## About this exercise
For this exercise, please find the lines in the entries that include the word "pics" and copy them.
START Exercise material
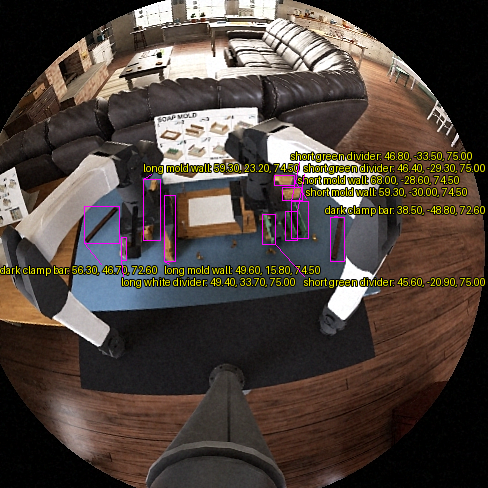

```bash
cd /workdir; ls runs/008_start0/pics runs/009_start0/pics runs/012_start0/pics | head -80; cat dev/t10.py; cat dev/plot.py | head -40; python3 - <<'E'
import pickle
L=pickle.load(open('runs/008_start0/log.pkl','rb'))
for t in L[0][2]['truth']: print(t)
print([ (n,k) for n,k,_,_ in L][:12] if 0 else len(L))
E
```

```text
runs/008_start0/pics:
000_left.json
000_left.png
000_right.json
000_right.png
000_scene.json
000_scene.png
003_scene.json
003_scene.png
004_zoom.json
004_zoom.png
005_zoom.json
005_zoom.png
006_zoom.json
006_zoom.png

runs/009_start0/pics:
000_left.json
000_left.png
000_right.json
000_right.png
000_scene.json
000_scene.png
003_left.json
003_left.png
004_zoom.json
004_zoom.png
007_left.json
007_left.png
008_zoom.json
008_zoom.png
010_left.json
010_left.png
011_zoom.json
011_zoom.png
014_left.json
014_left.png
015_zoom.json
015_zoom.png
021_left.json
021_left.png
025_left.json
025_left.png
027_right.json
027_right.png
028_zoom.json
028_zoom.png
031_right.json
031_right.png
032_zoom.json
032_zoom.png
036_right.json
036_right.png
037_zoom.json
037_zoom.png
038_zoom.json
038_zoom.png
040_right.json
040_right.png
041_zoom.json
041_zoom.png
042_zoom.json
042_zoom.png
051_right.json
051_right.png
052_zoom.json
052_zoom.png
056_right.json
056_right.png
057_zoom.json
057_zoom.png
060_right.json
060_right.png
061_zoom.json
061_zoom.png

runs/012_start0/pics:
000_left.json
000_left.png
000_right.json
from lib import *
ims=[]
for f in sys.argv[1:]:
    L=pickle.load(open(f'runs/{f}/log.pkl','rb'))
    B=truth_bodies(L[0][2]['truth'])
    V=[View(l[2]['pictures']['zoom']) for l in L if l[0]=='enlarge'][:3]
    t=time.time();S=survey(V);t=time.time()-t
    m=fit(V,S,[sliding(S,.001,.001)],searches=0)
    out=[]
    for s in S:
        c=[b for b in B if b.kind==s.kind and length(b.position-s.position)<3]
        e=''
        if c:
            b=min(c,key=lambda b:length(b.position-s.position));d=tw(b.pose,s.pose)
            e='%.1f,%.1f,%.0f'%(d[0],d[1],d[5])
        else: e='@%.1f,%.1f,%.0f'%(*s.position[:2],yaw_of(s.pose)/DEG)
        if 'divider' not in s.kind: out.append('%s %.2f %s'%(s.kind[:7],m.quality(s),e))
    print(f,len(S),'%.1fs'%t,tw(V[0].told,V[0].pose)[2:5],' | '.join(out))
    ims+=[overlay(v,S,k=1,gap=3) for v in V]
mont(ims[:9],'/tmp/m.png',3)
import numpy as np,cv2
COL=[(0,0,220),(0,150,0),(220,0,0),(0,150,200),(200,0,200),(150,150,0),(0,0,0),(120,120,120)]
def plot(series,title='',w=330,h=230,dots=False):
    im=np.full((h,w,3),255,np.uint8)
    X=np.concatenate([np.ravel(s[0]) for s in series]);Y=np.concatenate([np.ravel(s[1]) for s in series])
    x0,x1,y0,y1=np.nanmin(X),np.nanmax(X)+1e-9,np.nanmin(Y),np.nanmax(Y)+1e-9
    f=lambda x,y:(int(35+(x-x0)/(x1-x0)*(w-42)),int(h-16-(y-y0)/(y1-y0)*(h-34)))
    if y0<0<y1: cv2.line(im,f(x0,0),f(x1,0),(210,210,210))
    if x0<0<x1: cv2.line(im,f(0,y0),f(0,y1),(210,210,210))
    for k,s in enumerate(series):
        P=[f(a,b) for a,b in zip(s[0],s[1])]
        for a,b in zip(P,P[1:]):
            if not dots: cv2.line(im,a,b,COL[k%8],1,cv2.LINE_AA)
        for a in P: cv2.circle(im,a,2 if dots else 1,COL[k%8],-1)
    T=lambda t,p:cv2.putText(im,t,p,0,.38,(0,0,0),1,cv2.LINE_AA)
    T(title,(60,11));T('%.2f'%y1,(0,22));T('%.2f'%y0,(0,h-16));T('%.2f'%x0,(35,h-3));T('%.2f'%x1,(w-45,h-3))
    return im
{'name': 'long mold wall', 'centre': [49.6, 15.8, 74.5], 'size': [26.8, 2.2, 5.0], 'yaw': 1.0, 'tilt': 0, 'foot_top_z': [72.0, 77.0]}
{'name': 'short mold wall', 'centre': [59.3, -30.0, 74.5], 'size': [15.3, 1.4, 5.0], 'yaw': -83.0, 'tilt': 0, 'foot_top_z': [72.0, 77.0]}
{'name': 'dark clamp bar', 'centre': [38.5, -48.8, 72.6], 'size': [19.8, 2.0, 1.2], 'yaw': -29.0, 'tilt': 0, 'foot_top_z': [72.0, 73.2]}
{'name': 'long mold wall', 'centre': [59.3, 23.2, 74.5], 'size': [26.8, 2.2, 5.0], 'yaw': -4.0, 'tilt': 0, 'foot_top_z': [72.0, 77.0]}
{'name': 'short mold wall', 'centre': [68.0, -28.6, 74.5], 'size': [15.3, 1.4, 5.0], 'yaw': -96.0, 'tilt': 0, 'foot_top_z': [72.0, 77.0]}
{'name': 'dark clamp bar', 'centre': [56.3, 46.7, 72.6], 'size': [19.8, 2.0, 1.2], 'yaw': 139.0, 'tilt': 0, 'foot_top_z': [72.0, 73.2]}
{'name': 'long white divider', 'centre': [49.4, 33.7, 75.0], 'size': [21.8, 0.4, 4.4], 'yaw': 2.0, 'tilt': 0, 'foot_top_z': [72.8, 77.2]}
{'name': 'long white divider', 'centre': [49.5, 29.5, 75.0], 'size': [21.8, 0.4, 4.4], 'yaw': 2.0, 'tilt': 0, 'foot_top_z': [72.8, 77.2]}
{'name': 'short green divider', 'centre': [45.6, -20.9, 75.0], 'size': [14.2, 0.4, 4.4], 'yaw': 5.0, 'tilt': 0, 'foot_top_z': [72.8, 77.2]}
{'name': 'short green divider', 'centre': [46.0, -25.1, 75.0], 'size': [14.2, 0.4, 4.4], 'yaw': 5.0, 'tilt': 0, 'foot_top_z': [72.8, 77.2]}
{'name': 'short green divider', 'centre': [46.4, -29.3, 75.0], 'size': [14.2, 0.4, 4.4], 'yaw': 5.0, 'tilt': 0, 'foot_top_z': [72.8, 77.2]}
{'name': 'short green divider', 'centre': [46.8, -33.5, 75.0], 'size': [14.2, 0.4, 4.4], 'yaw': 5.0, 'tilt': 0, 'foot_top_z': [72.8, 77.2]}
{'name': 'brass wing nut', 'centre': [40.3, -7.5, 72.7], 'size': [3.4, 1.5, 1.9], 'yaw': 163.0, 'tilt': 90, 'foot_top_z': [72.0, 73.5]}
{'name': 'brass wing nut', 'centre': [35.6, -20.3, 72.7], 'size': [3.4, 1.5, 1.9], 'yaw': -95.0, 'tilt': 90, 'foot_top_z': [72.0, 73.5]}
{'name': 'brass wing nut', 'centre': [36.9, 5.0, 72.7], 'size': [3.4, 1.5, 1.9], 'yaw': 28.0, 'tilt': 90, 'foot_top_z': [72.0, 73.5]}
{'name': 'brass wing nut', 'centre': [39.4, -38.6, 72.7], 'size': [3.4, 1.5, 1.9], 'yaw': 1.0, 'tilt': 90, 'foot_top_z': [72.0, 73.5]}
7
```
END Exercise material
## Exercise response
cd /workdir; ls runs/008_start0/pics runs/009_start0/pics runs/012_start0/pics | head -80; cat dev/t10.py; cat dev/plot.py | head -40; python3 - <<'E'
runs/008_start0/pics:
runs/009_start0/pics:
runs/012_start0/pics:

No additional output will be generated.